Further, it was concluded that the test substance affected the target organs liver (all animals), non-glandular stomach (rat and mice) and spleen (rat and mouse). The dog is considered to be the most sensitive species. An assessment on endocrine disruption was performed during the CoRAP substance evaluation of Thiram. The outcome of this evaluation in 2018 was that Thiram has no ED concern. 

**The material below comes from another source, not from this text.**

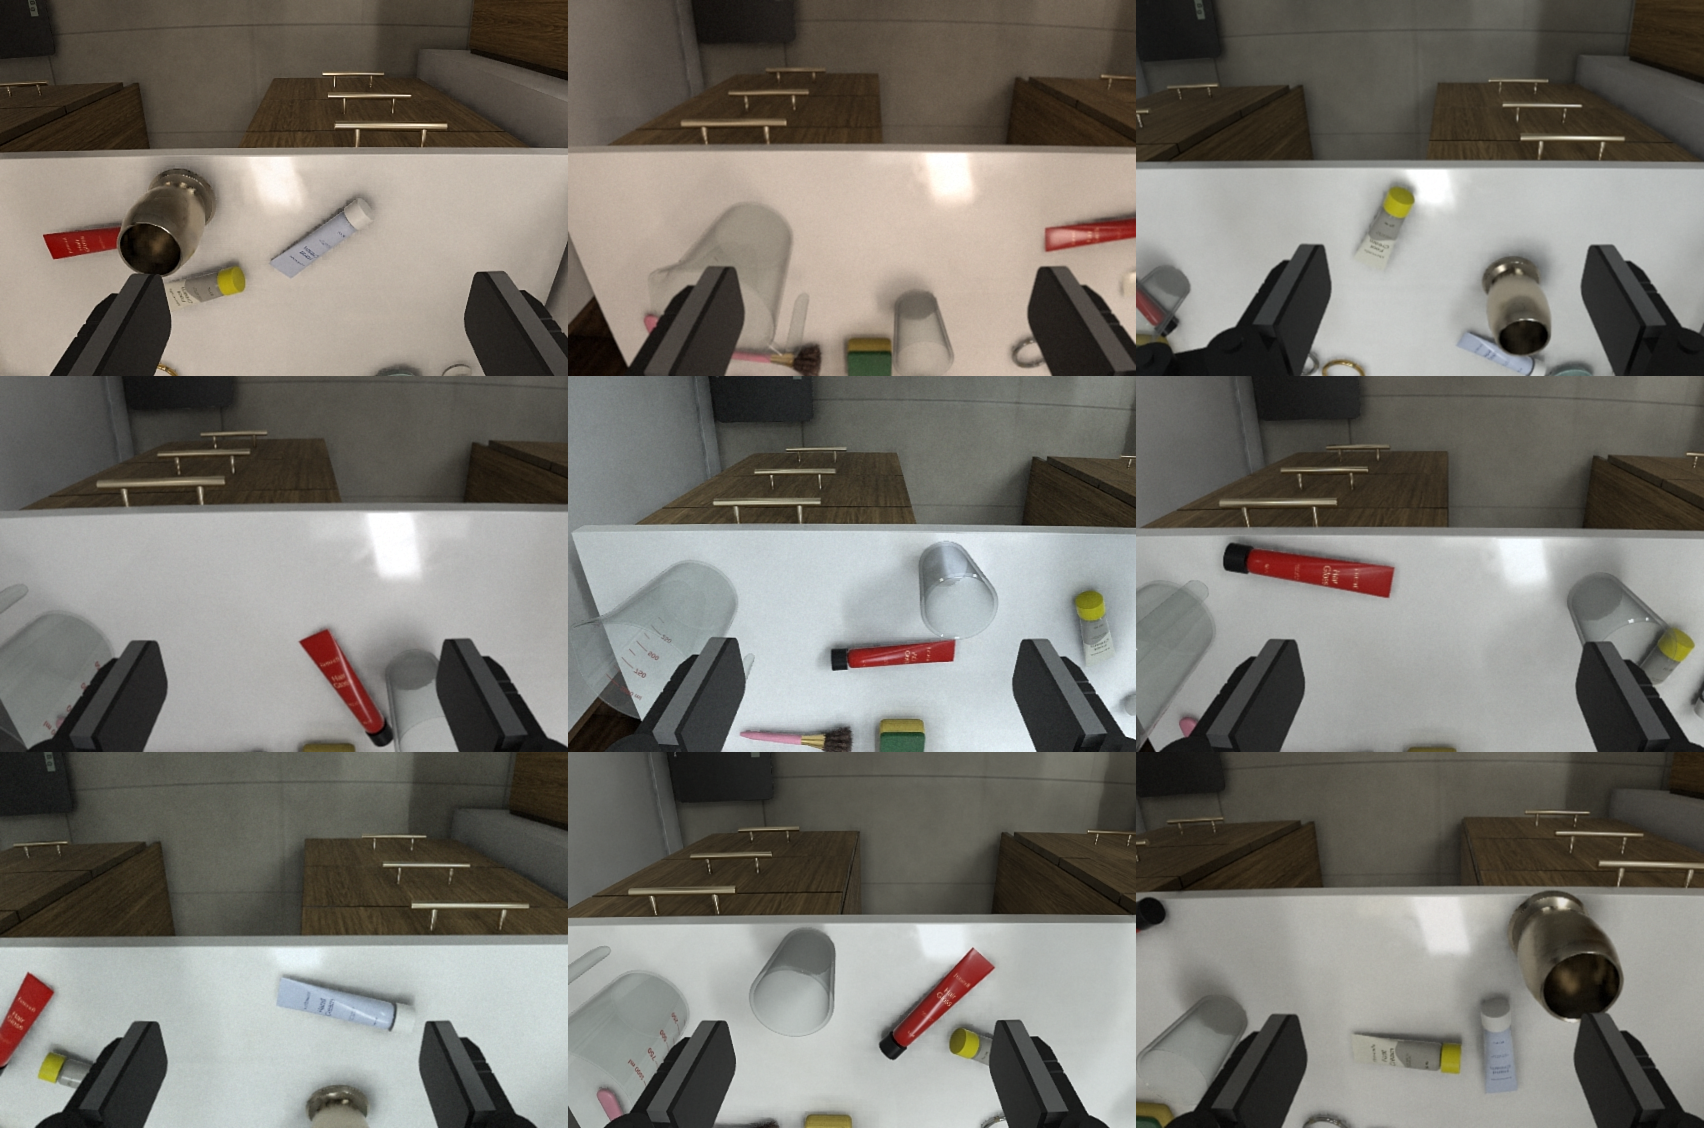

Effects on target organs or haematology parameters were observed at dose levels below 10 mg/kg bw/day in the combined carcinogenicity/chronic toxicity study in the rat as well as in the subchronic and chronic dog studies. However, according to the Regulation (EC) No 1272/2008, the reference value of 10 mg/kg bw/day for classification as Specific Target Organ Toxicity after Repeated Exposure (STOT-RE), Category 1 is referring to a subchronic study in rats. The corresponding guidance values for a study period of 52 weeks are <= 2.5 mg/kg bw/day for STOT RE, Category 1, and > 2.5 - <= 25 mg/kg bw/day for STOT RE, Category 2. Moreover, it is stated that the effects observed should be “consistent and significant adverse change[s] in clinical biochemistry, haematology, or urinalysis parameters” (p. 469). Even though the changes are consistent over study periods and species, the effect at doses below 10 mg/kg bw/day cannot be seen as significantly adverse. The guideline states as an example of a significant adverse effect a reduction of haemoglobin of at least 10% compared to the control group (p. 470). A reduction of this extent has not been observed in any of the studies with the test substance. Therefore, significant adverse effects are only seen above doses of 10 mg/kg bw/day in the sub-chronic studies and above doses of 2.5 mg/kg bw/day in chronic studies over 52 weeks. Therefore, classification as Specific target Organ Toxicity after Repeated Exposure (STOT RE), Category 1 is not warranted and the classification criteria for Specific Target Organ Toxicity after Repeated Exposure (STOT RE), Category 2, H373 (Regulation (EC) No 1272/2008) are met which is in line with the harmonised classification according to Annex VI of CLP Regulation (Index No.: 006-005-00-4).

 

References:

 

Covance 6111 -113, 104-week dietary combined chronic toxicity and Carcinogenicity study with thiram in rats, Supplementary Information on Pancreas Steatosis/Fatty Infiltration, 2016

Justification for classification or non-classification

Based on the observations of systemic toxic effects (significant changes in the spleen, stomach and liver) in the repeated dose toxicity studies at relevant dose levels, classification criteria for Specific Target Organ Toxicity after Repeated Exposure (STOT RE), Category 2, H373 (Regulation (EC) No 1272/2008) are met. This is in line with the harmonised classification of the test substance (Annex VI of Regulation (EC) 1272/2008, index number 066-012-00-4).

Based on local effects observed in the dermal 21-d repeated dose toxicity study in rabbits (UCB 421/920767) the test substance is classified as skin irritating Category 2 (H315) and included in Annex VI of Regulation (EC) No 1272/2008 (Index No. 006-005-00-4).